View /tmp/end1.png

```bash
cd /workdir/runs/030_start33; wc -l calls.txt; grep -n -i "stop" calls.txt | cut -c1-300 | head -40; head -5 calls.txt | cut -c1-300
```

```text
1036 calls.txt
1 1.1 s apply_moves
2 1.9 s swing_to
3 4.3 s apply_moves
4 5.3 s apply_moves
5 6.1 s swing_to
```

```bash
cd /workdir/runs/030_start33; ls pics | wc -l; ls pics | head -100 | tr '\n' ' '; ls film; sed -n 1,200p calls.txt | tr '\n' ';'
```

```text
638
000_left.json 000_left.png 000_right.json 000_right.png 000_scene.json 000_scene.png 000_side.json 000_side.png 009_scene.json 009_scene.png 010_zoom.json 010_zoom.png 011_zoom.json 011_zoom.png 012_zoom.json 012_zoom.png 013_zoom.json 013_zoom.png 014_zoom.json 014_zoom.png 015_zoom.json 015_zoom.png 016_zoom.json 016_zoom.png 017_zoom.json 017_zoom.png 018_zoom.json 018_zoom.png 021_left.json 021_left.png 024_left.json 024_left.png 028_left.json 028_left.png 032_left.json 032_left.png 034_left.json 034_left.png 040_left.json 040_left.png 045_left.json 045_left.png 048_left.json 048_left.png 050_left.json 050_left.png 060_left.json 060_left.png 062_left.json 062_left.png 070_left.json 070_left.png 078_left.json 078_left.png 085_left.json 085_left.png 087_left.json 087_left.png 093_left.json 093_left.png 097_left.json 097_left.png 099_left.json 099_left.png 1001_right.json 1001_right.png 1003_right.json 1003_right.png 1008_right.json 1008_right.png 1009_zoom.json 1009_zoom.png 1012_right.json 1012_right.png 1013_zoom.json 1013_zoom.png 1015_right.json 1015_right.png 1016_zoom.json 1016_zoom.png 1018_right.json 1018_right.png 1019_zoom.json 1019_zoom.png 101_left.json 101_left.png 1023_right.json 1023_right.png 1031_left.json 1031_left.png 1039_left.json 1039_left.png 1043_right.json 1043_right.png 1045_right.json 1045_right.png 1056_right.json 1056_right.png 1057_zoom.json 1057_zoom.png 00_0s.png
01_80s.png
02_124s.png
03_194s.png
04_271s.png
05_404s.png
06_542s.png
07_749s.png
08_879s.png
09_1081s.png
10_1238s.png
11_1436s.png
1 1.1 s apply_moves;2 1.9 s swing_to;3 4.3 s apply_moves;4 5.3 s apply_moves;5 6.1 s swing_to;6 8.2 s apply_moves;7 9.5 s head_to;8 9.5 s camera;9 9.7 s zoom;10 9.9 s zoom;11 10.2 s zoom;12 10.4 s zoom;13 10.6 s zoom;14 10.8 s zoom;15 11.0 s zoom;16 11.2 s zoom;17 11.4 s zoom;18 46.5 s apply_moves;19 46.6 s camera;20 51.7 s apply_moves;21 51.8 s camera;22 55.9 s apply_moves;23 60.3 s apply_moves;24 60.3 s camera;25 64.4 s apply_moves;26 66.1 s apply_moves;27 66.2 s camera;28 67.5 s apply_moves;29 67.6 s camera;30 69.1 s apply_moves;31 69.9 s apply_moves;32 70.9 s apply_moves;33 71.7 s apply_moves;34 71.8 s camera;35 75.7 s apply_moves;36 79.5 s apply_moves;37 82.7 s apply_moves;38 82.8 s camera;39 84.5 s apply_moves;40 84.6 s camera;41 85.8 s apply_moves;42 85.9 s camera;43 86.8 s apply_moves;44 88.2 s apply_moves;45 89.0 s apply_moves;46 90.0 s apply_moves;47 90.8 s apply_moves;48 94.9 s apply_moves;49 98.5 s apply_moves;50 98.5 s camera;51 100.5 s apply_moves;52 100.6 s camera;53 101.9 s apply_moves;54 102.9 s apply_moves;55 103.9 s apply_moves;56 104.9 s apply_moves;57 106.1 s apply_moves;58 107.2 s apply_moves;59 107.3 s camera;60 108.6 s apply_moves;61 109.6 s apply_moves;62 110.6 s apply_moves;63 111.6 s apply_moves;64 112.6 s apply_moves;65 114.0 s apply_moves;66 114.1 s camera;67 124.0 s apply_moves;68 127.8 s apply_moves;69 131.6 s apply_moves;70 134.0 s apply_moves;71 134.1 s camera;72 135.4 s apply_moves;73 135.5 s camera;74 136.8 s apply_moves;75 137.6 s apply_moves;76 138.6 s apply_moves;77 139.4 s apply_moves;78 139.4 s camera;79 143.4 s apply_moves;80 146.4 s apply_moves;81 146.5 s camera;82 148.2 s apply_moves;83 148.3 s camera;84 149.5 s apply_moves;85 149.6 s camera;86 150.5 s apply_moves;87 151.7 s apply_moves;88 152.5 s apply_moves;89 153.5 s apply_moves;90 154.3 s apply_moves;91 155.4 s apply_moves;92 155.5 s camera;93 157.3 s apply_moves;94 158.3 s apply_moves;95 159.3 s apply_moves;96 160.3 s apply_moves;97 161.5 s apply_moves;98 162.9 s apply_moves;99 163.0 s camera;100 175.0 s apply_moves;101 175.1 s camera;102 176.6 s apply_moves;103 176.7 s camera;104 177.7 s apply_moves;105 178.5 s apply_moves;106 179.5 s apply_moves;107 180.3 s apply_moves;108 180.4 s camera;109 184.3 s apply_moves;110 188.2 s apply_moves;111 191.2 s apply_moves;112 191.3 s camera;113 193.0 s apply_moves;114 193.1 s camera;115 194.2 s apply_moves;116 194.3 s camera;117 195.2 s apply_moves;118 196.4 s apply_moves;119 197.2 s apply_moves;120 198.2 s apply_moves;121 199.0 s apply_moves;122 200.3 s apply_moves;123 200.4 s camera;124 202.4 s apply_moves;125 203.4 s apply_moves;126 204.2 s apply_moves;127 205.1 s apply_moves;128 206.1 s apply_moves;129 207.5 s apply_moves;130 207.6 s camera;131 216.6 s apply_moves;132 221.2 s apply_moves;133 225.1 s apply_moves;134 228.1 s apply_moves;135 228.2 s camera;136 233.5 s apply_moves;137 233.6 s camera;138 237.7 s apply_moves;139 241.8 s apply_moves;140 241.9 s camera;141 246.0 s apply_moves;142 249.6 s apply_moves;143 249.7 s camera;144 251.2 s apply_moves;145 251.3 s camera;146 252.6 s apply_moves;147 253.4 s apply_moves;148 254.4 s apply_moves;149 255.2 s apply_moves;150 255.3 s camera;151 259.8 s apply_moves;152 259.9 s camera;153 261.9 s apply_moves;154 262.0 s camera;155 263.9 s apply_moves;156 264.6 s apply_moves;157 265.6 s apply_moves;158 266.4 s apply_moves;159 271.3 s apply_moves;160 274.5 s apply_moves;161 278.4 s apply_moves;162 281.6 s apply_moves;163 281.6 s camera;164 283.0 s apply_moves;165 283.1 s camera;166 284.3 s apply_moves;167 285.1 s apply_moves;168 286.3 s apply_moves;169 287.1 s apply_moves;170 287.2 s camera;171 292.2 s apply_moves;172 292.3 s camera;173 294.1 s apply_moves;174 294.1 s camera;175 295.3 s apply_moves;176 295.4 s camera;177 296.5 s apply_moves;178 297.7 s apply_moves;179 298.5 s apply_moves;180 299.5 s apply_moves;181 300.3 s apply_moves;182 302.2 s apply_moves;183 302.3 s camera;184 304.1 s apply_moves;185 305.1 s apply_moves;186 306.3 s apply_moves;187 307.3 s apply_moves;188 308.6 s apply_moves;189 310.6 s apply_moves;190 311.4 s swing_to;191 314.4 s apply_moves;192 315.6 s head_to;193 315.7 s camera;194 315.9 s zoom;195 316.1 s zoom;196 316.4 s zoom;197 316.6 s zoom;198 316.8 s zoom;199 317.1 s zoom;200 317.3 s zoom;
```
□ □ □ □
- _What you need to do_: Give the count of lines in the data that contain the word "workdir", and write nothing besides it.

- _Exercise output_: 2